7.18pm. Melville Senior High School and Southwell Primary School added.
7.15pm. Labor vote down 5.1 per cent in Hilton, their weakest result yet.
7.13pm. Hilton Primary School and 933 pre-polls added.
7.08pm. East Hamilton Hill the first polling booth to give the Greens a single figure primary vote swing – however, this was a particularly poor booth for the Liberals, so there was less slack to be taken up. Labor down 2.3 per cent; touch and go whether they’ll break even.
7.07pm. East Hamilton Hill Primary School added. Still no real 2PP results.
7.02pm. Southern Districts Senior Citizens Centre (Drive-in) sees a lot more business this time around – 126 votes compared to 18.
6.59pm. Labor down slightly in both, Greens up 13.0 per cent and 17.9 per cent.

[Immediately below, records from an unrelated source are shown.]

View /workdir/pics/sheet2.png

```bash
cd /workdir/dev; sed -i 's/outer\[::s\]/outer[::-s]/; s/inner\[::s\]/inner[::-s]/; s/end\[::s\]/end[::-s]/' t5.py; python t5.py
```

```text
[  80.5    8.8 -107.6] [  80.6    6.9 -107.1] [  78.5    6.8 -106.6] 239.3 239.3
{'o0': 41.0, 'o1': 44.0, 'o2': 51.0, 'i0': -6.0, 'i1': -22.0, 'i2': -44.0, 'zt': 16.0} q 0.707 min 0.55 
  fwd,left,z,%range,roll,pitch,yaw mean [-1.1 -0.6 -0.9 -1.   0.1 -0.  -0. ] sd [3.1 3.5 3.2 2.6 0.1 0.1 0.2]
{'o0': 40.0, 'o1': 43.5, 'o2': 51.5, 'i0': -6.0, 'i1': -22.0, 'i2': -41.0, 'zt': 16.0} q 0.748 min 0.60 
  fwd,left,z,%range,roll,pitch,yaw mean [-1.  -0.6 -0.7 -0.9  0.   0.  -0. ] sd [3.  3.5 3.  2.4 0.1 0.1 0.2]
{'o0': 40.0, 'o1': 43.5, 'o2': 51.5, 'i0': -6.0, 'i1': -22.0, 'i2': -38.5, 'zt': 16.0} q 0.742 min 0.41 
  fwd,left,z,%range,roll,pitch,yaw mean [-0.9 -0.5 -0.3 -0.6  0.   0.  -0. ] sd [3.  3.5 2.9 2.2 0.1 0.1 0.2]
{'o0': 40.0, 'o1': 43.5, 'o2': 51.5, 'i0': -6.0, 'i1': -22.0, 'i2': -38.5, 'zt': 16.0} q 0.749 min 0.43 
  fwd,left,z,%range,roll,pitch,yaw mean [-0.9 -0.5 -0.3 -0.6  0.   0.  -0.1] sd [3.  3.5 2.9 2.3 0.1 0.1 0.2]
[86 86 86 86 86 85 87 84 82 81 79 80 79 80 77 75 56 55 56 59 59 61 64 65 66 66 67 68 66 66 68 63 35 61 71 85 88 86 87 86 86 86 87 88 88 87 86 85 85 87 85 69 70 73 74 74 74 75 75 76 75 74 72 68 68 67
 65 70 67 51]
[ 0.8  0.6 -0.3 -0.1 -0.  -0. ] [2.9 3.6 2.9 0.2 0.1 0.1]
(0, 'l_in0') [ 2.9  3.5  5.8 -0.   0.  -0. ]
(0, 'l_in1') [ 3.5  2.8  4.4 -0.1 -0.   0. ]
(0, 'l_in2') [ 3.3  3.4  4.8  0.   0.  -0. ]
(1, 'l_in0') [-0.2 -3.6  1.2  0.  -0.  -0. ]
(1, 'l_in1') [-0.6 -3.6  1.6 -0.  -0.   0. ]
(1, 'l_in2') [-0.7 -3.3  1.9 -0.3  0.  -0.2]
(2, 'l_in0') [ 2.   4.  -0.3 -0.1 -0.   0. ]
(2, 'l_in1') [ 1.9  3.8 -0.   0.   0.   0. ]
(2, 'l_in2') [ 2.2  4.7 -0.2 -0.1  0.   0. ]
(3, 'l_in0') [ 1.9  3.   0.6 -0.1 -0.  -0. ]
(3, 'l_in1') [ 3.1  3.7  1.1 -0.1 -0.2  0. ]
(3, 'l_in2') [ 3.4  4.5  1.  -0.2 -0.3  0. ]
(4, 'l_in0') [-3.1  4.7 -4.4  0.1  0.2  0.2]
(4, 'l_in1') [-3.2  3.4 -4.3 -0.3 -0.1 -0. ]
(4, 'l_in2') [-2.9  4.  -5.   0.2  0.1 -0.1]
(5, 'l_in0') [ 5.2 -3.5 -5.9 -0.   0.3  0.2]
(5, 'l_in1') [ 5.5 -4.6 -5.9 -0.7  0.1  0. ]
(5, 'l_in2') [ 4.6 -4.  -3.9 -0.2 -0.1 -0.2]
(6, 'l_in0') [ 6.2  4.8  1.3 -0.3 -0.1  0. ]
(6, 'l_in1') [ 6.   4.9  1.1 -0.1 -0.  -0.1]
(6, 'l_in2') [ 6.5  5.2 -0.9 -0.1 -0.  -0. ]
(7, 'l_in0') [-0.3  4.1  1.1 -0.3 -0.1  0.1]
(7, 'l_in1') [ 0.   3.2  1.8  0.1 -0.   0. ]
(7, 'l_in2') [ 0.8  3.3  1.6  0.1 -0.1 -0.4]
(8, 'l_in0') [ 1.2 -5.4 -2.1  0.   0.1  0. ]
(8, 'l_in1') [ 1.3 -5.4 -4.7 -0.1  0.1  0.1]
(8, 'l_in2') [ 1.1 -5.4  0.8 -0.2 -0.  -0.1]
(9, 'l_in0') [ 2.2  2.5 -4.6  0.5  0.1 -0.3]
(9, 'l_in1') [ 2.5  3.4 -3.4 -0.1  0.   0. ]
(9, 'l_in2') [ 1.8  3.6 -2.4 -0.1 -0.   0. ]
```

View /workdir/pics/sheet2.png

6.58pm. Caralee Community School and North Lake Senior Campus added.
6.52pm. Phoenix Primary School in – Labor down 3.6 per cent, Greens up 11.7 per cent.
6.48pm. All three sources have Labor up on the primary vote, though by wildly varying amounts. Same goes for the Greens – if their increase in Palmyra from 16.4 per cent 35.8 per cent is typical of the polling booth results, they will make up a lot of ground from the present scoreline.
6.47pm. 1658 postal votes added (this won’t be all of them).
6.46pm. Palmyra Primary School booth added.
6.35pm. A note of explanation. Vote numbers and the percentage figures to their right are raw votes. The swing and 2PP figures are derived through booth matching, so Tinley’s primary vote from special institutions and hospitals is 22.4 per cent higher than Carpenter’s was. The 2PP figure is based on a guesstimate that Liberal preferences would have gone 80-20 in favour of the Greens in 2008, and that this time CDP preferences will go 70-30 to Labor and Georgatos’s will split 50-50. On that basis, there has been a 25.2 per cent swing to Labor from special institutions and hospitals in Labor-versus-Greens terms. The CDP and Georgatos preference splits I’m using will be superseded by real preference splits when notional two-party figures start to come in.
6.31pm. Special institutions and hospitals are in. Good enough for me – I’m calling it for Tinley.
6.10pm. Welcome to the Poll Bludger’s live coverage of the Willagee by-election count. First figures should be through in about 15 minutes or so.